JetBlue and American didn’t respond to requests for comment. The Justice Department, which normally plays a key role in determining the harm to competition in these kinds of deals, declined to comment on whether it was involved in the DOT review or had any concerns about the alliance.
Diana Moss, president of the antitrust advocacy group American Antitrust Institute, said she was “very skeptical” the American-JetBlue partnership will benefit consumers.
“Low-cost carriers, who have been dwindling away as a result of consolidation, are really the key to protecting and promoting competition and consumers,” said Moss, who has researched how airline mergers and alliances raise prices. “The biggest worry about this alliance is that it makes it harder for low-cost carriers to get a foothold in the market.”
But industry analysts were less persuaded that the partnership would have a significant impact on air travel options with the exception of Reagan National.
Airline industry analyst Robert Mann characterized the comments against the deal as a case of “sour grapes.” Airlines like Spirit and Frontier would like to expand their low-fare service but have had difficulty, particularly at LaGuardia, he said.
Still, Mann said low-fare airlines could always “horse trade” for highly sought slots at LaGuardia or try to pick up divested slots at auction.
DOT did not specify that the divested slots should go to low-fare carriers, travel industry analyst Henry Harteveldt said, which is unusual.

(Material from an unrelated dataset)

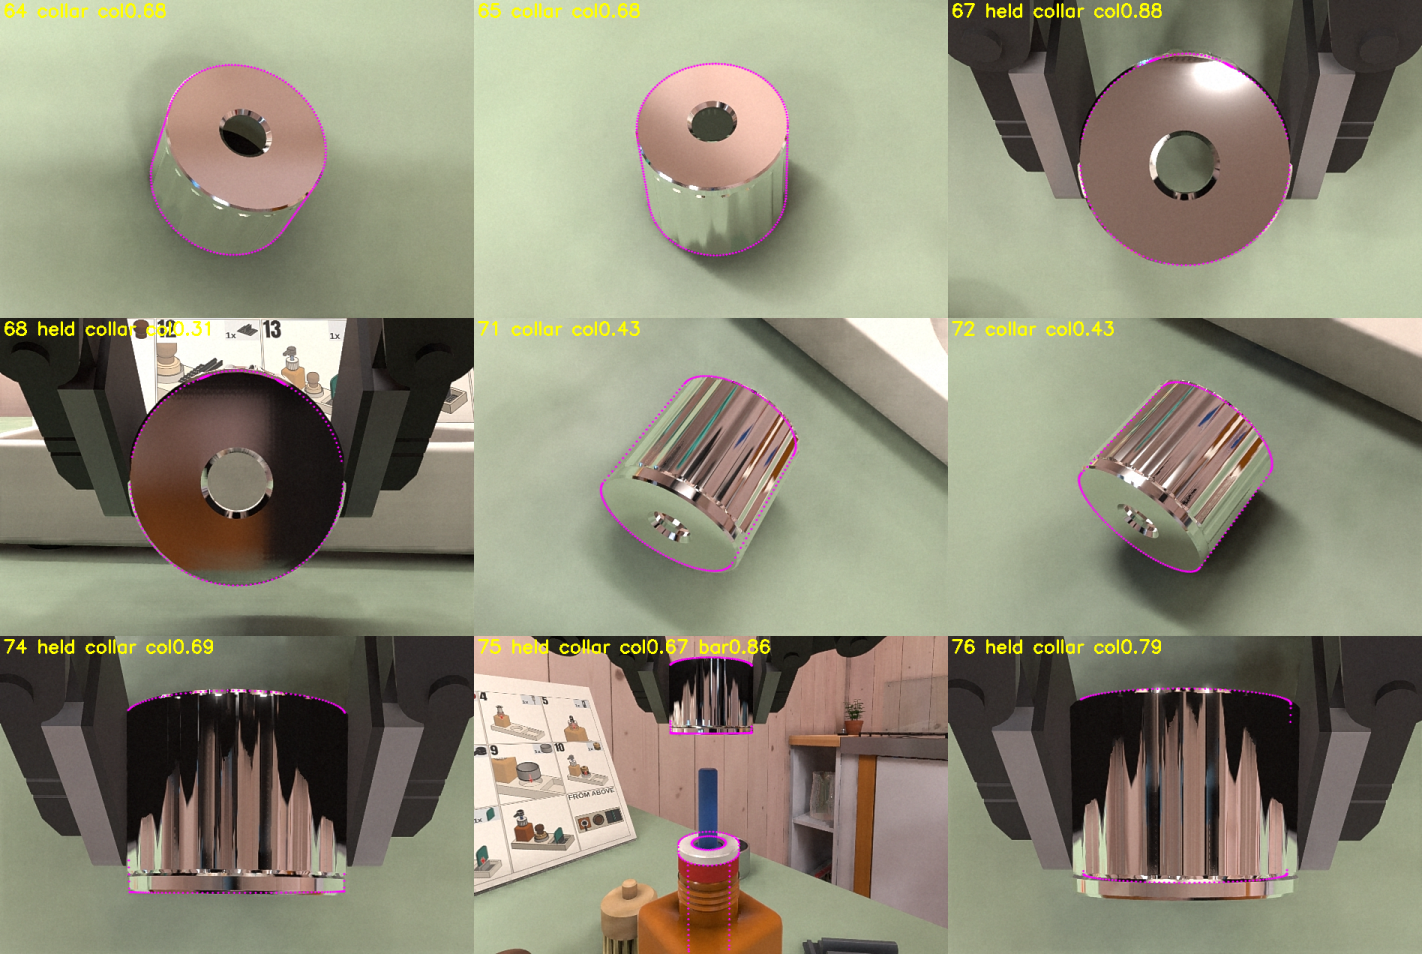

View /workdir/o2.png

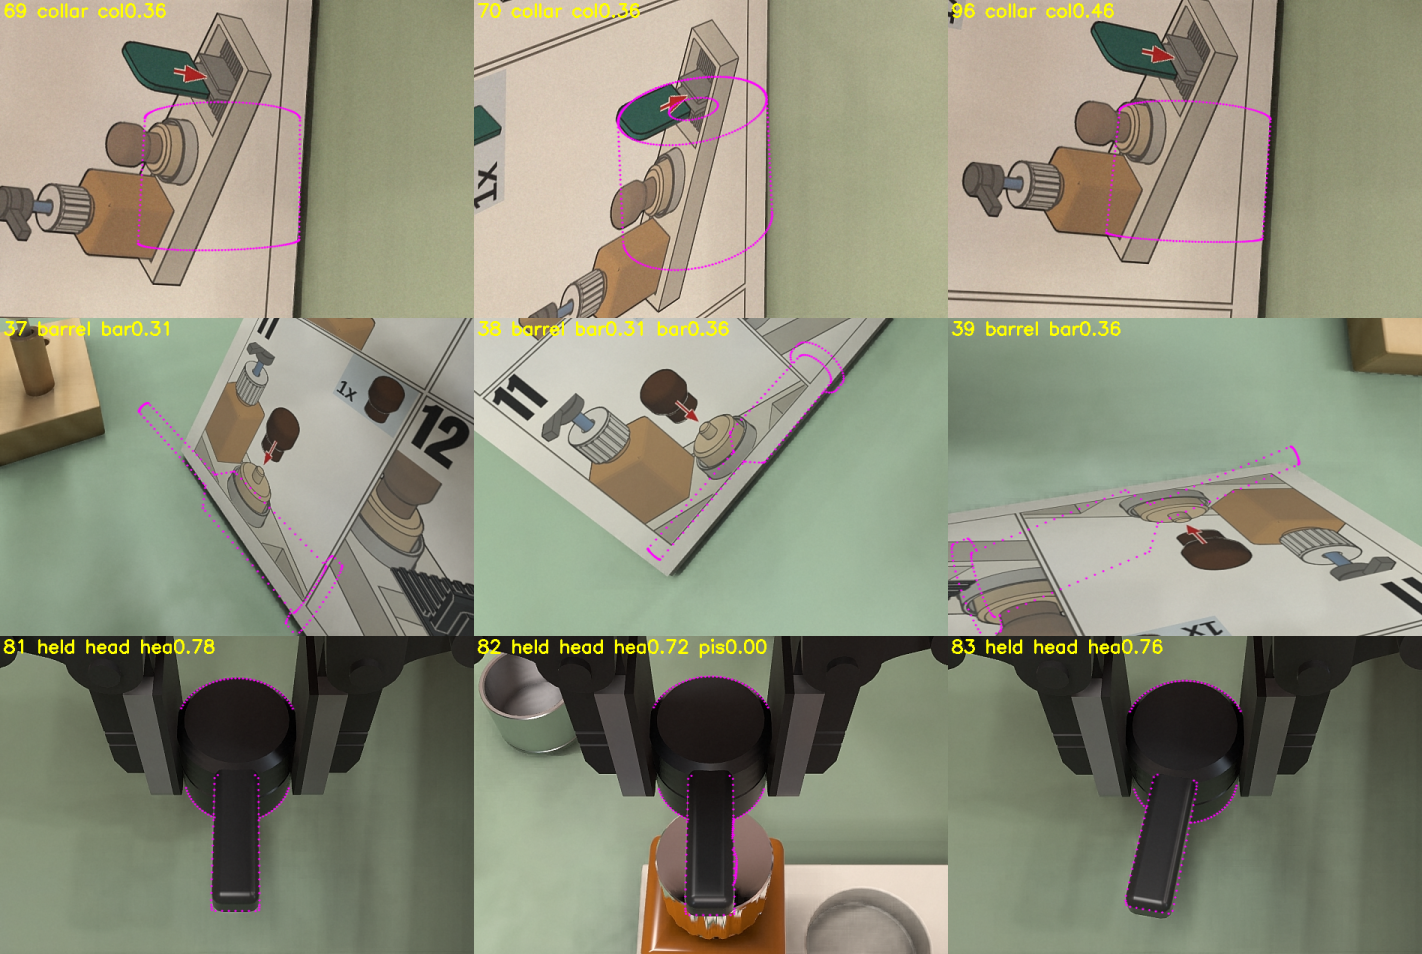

“The Obama administration clearly had a stronger view on preserving low fare competition at an airport where you had a limited number of highly prized assets,” Harteveldt said. “I was both surprised that the DOT didn't want these slots designated for a low-cost or low-fare airline, but not surprised because Elaine Chao has been very hands-off.”
He said that without DOT specifying any role for low-fare service, a major carrier could easily pick up the “very precious, very valuable” slots that American and JetBlue are giving up if DOT decides to open bidding. Delta indicated during an earnings call this week that it would be interested in the vacated slots.
Chris Brown of the National Air Carriers Association, which represents the low-cost carriers Spirit, Allegiant, Frontier and Sun Country, said the department may have felt the need to act quickly because of the pandemic, but ultimately the decision is short-sighted.
“This is a case where they are robbing Peter to pay Paul,” said Brown, vice president of government affairs and ultra-low cost carrier policy. “We think the negative consequences outweigh the benefits by far.”